Now we are ready to run the application. First, we will start the server. The server application uses Spring Boot and by activating a custom Spring Boot profile, Coherence will be started with POF serialization enabled:

coherence-cache-config-pof.xml
 <cache-config xmlns:xsi="http://www.w3.org/2001/XMLSchema-instance"
               xmlns="http://xmlns.oracle.com/coherence/coherence-cache-config"
               xsi:schemaLocation="http://xmlns.oracle.com/coherence/coherence-cache-config coherence-cache-config.xsd">
   <defaults>
     <serializer>pof</serializer>
   </defaults>
 ...
Run the Server application with the POF profile
 $ java -jar samples/spring-session-demo/spring-session-demo-server/target/spring-session-demo-server-4.1.3.jar --spring.profiles.active=pof

For the client application, deploy the generated WAR file spring-session-demo.war in samples/spring-session-demo/spring-session-demo-war/target to a Servlet container, for example Tomcat 10.1.20.

Deploy WAR file to Tomcat 10.1.20
 $ cp samples/spring-session-demo/spring-session-demo-war/target/spring-session-demo.war /path/to/apache-tomcat-10.1.20/webapps

The application should start up and connect to the Coherence server instance. You can then access the application at

Spring Session Demo
Figure 1. Spring Session Demo

The invoked HelloController will display a simple counter that is incremented with each request and whose value is stored in the HTTP Session.

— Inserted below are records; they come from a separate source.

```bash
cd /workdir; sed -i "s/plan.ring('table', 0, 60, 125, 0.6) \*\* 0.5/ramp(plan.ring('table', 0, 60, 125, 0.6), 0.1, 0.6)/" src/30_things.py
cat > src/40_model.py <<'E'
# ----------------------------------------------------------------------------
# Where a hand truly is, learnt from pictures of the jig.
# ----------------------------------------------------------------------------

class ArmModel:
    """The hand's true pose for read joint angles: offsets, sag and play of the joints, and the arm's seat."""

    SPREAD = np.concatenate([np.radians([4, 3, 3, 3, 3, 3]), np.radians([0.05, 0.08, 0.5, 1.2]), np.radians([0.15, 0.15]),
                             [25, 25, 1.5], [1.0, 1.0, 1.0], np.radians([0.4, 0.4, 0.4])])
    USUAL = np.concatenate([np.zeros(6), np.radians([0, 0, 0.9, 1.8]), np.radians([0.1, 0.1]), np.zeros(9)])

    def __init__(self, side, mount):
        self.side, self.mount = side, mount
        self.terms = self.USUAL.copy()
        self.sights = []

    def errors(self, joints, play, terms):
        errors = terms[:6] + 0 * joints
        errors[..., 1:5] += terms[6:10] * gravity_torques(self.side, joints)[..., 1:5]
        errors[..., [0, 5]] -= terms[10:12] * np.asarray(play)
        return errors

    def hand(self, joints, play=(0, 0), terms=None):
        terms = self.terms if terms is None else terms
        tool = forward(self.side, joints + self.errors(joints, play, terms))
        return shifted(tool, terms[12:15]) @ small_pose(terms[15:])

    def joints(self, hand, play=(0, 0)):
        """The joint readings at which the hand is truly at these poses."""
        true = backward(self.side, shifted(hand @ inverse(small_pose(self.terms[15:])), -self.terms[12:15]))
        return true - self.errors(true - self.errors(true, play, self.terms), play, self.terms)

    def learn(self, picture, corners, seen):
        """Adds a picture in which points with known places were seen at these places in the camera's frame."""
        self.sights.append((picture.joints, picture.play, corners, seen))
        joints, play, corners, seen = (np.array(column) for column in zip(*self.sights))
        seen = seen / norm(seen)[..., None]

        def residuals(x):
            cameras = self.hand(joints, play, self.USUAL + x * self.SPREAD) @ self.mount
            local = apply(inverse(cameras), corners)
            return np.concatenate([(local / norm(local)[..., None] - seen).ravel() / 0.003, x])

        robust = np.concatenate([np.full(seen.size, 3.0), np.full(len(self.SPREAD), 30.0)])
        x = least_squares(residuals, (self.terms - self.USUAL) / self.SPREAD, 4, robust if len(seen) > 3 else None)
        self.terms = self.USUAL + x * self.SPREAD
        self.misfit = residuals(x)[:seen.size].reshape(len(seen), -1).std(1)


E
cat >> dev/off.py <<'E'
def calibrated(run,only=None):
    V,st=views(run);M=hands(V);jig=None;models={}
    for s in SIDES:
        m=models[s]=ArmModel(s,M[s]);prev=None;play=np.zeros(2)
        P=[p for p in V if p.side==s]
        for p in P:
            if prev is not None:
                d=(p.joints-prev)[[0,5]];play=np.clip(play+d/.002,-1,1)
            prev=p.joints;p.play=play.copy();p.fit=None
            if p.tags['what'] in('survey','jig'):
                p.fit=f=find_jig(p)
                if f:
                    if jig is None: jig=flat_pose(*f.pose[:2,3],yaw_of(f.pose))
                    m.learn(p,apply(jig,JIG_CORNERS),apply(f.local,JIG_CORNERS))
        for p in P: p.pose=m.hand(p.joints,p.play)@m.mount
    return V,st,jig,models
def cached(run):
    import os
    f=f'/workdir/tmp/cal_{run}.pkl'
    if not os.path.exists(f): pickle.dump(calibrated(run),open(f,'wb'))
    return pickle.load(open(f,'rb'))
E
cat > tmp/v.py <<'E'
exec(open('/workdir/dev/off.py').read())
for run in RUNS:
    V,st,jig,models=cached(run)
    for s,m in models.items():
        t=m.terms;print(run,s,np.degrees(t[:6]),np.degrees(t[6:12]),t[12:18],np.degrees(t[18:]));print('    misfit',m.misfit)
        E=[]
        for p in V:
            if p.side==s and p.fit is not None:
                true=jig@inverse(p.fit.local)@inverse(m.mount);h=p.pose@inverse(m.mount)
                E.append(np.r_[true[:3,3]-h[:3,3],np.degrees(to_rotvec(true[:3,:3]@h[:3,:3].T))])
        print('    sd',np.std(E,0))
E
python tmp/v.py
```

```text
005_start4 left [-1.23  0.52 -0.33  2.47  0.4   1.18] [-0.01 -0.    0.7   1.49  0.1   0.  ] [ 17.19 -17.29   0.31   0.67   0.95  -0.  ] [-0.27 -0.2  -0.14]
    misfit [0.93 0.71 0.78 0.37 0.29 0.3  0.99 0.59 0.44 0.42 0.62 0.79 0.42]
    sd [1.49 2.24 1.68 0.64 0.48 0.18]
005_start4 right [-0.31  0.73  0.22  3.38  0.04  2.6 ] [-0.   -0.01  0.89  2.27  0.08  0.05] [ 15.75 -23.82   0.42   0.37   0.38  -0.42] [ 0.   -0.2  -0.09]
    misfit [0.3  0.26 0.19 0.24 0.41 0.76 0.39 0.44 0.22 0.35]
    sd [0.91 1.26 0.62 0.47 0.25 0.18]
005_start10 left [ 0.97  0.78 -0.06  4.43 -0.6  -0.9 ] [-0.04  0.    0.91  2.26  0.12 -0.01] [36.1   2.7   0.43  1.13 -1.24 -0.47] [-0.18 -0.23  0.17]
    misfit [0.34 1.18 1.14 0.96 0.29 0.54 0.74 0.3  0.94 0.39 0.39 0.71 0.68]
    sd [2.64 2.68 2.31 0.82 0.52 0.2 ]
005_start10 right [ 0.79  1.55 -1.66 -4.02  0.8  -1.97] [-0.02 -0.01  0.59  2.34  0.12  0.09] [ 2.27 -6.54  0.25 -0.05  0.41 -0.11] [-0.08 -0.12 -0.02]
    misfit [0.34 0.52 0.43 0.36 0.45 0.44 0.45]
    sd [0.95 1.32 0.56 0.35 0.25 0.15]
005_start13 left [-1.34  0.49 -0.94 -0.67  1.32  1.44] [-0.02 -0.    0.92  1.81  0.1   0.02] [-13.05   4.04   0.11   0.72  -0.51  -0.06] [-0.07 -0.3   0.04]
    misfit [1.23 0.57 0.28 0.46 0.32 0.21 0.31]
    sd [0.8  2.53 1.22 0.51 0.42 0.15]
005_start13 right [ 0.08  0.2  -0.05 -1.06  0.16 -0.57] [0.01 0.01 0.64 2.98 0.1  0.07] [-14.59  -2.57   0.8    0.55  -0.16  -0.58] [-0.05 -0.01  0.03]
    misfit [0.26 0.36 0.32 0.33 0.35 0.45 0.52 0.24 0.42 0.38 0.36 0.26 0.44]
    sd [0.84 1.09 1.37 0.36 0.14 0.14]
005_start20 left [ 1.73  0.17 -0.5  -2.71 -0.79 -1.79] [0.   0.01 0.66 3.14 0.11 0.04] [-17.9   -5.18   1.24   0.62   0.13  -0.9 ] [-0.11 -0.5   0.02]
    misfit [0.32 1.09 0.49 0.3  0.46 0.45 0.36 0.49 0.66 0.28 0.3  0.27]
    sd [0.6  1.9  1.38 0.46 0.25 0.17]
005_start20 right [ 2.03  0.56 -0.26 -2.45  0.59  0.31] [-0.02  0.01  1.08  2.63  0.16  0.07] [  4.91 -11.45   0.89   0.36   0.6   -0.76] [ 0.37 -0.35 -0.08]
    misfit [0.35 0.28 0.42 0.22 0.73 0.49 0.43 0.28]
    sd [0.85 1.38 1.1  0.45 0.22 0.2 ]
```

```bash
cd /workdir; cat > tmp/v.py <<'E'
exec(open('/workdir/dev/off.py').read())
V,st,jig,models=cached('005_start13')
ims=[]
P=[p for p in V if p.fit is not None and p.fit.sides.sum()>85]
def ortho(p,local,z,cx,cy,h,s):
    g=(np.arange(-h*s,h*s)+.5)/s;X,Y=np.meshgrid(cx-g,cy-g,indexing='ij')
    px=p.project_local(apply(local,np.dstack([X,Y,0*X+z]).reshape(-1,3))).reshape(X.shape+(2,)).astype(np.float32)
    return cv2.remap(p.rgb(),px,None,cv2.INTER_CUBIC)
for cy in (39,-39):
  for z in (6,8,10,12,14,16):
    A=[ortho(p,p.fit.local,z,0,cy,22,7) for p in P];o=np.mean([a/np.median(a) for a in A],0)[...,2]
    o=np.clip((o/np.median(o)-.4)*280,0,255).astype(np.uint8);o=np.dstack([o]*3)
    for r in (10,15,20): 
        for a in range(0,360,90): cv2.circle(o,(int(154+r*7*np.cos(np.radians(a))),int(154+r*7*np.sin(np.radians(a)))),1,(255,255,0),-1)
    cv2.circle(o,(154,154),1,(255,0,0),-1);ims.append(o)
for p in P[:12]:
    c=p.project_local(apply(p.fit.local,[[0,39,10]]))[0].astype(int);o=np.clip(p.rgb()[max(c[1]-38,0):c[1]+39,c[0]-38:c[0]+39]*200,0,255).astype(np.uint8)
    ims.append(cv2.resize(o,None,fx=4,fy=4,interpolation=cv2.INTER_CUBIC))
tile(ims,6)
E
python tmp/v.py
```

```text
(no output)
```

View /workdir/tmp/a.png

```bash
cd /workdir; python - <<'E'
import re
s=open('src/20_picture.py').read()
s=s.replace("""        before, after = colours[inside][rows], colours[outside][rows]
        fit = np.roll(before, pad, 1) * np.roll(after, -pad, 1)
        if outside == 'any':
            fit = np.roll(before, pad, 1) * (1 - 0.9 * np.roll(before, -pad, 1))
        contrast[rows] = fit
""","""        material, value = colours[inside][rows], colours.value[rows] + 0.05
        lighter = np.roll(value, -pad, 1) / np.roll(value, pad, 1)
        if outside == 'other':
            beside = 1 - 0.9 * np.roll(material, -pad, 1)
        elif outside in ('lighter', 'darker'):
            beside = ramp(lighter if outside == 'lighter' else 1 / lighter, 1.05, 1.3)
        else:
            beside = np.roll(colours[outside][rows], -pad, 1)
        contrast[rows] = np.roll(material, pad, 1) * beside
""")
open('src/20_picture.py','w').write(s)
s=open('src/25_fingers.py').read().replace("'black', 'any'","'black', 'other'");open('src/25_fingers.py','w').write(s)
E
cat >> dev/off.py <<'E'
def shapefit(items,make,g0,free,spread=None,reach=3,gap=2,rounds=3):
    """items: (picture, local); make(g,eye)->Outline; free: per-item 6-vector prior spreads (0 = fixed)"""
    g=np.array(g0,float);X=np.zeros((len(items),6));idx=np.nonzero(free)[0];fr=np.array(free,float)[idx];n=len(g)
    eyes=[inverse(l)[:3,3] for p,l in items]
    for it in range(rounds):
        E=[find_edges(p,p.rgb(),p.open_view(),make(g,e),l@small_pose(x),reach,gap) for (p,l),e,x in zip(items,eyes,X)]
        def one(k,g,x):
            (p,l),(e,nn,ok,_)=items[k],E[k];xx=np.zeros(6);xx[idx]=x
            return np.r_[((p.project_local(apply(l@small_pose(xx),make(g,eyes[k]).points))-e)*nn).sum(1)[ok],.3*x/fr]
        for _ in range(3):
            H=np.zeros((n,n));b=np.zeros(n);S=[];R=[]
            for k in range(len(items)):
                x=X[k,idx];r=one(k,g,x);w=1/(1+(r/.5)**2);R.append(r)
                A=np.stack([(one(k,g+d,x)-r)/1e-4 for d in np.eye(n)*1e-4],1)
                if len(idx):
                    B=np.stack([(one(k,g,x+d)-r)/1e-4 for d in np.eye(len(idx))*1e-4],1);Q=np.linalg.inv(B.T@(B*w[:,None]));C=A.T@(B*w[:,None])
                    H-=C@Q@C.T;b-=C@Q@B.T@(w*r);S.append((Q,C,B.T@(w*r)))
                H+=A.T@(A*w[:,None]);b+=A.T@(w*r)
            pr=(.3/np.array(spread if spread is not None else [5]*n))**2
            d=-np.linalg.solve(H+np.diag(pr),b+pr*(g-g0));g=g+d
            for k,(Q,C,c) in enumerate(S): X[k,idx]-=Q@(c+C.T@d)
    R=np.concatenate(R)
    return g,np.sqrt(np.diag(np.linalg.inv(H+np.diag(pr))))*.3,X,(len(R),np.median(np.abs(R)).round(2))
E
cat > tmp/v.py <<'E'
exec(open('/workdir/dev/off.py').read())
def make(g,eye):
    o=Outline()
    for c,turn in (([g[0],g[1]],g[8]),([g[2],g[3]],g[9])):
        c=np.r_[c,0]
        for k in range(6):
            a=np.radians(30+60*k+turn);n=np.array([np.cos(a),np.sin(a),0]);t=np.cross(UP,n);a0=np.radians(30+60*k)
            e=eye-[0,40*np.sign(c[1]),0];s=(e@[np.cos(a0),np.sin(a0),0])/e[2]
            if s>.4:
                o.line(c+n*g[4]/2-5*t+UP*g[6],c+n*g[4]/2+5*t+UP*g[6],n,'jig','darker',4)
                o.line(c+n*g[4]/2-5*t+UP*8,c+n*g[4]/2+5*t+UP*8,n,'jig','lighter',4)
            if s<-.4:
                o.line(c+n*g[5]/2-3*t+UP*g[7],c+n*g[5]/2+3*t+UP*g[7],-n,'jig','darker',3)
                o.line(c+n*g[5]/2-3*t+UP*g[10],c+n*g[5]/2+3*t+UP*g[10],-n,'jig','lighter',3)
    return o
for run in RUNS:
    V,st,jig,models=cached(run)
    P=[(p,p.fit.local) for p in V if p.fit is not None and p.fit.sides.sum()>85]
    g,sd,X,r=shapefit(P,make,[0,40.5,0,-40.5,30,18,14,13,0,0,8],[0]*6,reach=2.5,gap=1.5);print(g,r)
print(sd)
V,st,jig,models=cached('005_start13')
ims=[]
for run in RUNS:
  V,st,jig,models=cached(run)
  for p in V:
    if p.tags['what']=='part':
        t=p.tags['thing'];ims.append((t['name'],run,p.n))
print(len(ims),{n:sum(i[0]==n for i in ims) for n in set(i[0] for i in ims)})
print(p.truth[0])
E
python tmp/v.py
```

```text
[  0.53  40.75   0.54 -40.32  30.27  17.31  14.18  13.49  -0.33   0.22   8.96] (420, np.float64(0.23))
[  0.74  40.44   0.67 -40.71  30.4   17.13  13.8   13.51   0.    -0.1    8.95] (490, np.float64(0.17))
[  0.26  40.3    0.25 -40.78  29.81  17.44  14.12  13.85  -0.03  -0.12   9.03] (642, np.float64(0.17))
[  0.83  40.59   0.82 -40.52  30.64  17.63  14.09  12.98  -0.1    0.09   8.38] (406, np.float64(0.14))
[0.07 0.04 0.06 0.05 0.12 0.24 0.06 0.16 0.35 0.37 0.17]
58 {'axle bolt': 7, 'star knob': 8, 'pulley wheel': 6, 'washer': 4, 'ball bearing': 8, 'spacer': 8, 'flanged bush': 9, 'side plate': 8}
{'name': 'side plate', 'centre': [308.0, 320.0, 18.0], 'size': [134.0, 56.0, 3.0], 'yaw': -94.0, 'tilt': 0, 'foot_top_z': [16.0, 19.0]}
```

4. Session Expiration Strategies

When dealing with the expiration of cache entries, you generally have 2 options in Coherence:

  • Set the expiration time for each put operation explicitly

  • Configure caches in your coherence-cache-config.xml file

When you define a session timeout via the application, for example @EnableCoherenceHttpSession(sessionTimeoutInSeconds = 1000), the session expiration will be set for each put-operation in CoherenceIndexedSessionRepository.

If not set in the application, Coherence Spring will expire HTTP session caches in 1800 seconds (30 minutes).

If you rather prefer defining the session expiration timeouts in your coherence-cache-config.xml file, you should set the session timeout in the application to 0, for instance @EnableCoherenceHttpSession(sessionTimeoutInSeconds = 0). That way, put operations will never to set an expiration value for the cache entry. You can then set the expiry-delay cache configuration element for your cache in the coherence-cache-config.xml file.

In regard to the question, whether one strategy or the other strategy is preferable: It is mostly a matter of preference. You do have, however, a bit more control when configuring expiration logic via the coherence-cache-config.xml file, as you have the ability to define custom eviction policies.

For more information, please consult the respective chapter on Controlling the Growth of a Local Cache in the Coherence reference guide.

The underlying expiry delay parameter in Coherence is defined as an integer and is expressed in milliseconds. Therefore, the maximum amount of time can never exceed Integer.MAX_VALUE (2147483647) milliseconds or approximately 24 days.